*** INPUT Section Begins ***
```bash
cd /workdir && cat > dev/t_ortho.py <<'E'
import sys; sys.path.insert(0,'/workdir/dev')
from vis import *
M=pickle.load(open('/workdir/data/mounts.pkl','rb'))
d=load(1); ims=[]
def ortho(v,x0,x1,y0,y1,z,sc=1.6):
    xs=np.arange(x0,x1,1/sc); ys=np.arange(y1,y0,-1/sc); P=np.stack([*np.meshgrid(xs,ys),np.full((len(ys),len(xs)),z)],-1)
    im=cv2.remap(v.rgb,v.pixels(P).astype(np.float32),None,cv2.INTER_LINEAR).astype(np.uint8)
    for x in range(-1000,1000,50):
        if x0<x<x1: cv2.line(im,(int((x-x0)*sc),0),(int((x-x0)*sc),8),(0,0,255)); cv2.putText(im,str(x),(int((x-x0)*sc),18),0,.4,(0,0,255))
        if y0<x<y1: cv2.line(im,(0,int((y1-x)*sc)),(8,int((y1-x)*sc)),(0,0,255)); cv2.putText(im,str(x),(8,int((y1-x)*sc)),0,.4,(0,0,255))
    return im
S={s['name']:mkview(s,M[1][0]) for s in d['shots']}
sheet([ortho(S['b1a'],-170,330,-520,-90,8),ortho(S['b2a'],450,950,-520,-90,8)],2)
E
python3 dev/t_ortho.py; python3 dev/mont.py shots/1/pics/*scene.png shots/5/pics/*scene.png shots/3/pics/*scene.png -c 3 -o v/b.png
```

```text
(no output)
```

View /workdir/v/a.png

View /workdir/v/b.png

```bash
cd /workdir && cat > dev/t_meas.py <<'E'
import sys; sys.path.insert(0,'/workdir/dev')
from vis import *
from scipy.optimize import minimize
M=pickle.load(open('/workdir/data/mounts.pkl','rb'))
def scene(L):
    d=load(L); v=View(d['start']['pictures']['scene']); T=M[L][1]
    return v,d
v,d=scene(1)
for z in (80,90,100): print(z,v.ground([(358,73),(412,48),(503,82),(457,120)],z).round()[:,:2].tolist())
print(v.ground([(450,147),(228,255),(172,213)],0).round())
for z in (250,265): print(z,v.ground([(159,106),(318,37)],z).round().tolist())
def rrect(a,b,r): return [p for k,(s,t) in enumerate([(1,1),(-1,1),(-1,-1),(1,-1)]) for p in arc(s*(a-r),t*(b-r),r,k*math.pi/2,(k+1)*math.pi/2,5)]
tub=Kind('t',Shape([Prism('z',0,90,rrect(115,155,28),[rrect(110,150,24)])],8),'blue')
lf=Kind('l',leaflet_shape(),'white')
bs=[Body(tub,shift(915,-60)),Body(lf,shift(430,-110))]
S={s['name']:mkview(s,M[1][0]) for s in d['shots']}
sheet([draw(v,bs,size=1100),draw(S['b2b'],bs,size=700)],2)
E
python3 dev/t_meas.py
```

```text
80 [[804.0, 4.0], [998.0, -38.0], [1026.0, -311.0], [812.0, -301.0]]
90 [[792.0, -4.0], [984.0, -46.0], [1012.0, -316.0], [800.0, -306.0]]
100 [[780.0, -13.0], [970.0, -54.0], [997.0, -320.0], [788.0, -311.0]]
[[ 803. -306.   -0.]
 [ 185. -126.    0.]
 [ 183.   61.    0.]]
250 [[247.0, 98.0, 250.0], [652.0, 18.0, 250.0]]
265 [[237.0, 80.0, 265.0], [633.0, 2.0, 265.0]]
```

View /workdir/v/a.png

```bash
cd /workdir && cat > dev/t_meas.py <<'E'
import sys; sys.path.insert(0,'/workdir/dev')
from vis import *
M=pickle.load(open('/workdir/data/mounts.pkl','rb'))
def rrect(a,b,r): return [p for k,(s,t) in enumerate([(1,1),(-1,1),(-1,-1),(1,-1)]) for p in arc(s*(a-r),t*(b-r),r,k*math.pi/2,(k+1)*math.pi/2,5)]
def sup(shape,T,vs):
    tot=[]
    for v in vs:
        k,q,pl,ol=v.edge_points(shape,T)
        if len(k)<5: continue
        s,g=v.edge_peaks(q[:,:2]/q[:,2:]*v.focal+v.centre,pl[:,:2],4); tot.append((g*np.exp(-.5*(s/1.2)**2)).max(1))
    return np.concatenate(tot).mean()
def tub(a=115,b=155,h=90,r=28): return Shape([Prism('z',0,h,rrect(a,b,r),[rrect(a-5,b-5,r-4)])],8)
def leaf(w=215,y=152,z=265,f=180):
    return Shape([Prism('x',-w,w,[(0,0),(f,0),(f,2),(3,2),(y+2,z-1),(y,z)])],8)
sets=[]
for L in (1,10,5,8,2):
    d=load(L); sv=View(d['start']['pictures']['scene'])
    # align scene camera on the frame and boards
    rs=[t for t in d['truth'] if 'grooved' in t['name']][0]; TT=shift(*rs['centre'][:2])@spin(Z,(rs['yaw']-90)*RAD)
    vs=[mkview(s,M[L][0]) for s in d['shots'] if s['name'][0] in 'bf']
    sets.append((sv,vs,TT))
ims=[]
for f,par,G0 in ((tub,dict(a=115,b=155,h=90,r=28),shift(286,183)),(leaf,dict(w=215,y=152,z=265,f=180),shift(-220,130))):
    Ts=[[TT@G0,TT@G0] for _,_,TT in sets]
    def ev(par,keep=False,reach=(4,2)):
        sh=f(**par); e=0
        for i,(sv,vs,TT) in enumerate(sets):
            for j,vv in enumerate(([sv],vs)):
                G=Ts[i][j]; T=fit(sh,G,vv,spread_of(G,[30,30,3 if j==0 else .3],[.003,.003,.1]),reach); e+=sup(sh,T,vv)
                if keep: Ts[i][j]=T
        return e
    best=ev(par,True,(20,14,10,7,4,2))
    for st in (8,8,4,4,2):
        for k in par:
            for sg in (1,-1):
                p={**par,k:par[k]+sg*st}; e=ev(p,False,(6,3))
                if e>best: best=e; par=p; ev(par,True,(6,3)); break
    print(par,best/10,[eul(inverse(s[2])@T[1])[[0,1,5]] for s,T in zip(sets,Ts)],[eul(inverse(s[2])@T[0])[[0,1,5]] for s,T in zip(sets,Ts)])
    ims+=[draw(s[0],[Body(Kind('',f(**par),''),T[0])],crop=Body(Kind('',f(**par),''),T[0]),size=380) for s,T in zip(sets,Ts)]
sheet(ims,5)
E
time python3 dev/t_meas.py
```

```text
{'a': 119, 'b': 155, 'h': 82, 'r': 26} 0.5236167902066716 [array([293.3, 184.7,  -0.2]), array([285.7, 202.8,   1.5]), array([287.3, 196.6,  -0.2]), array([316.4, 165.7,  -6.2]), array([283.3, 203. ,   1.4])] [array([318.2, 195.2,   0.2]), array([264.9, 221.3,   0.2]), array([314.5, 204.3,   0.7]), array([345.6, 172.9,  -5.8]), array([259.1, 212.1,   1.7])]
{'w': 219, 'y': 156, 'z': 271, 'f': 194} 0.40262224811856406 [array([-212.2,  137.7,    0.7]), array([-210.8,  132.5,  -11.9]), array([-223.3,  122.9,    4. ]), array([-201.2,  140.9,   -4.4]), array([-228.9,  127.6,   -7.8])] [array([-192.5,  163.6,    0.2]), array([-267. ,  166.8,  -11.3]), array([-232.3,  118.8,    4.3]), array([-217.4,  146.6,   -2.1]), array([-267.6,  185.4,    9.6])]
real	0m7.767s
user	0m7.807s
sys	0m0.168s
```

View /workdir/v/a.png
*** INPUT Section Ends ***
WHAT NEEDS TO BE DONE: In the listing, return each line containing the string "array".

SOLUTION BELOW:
{'a': 119, 'b': 155, 'h': 82, 'r': 26} 0.5236167902066716 [array([293.3, 184.7,  -0.2]), array([285.7, 202.8,   1.5]), array([287.3, 196.6,  -0.2]), array([316.4, 165.7,  -6.2]), array([283.3, 203. ,   1.4])] [array([318.2, 195.2,   0.2]), array([264.9, 221.3,   0.2]), array([314.5, 204.3,   0.7]), array([345.6, 172.9,  -5.8]), array([259.1, 212.1,   1.7])]
{'w': 219, 'y': 156, 'z': 271, 'f': 194} 0.40262224811856406 [array([-212.2,  137.7,    0.7]), array([-210.8,  132.5,  -11.9]), array([-223.3,  122.9,    4. ]), array([-201.2,  140.9,   -4.4]), array([-228.9,  127.6,   -7.8])] [array([-192.5,  163.6,    0.2]), array([-267. ,  166.8,  -11.3]), array([-232.3,  118.8,    4.3]), array([-217.4,  146.6,   -2.1]), array([-267.6,  185.4,    9.6])]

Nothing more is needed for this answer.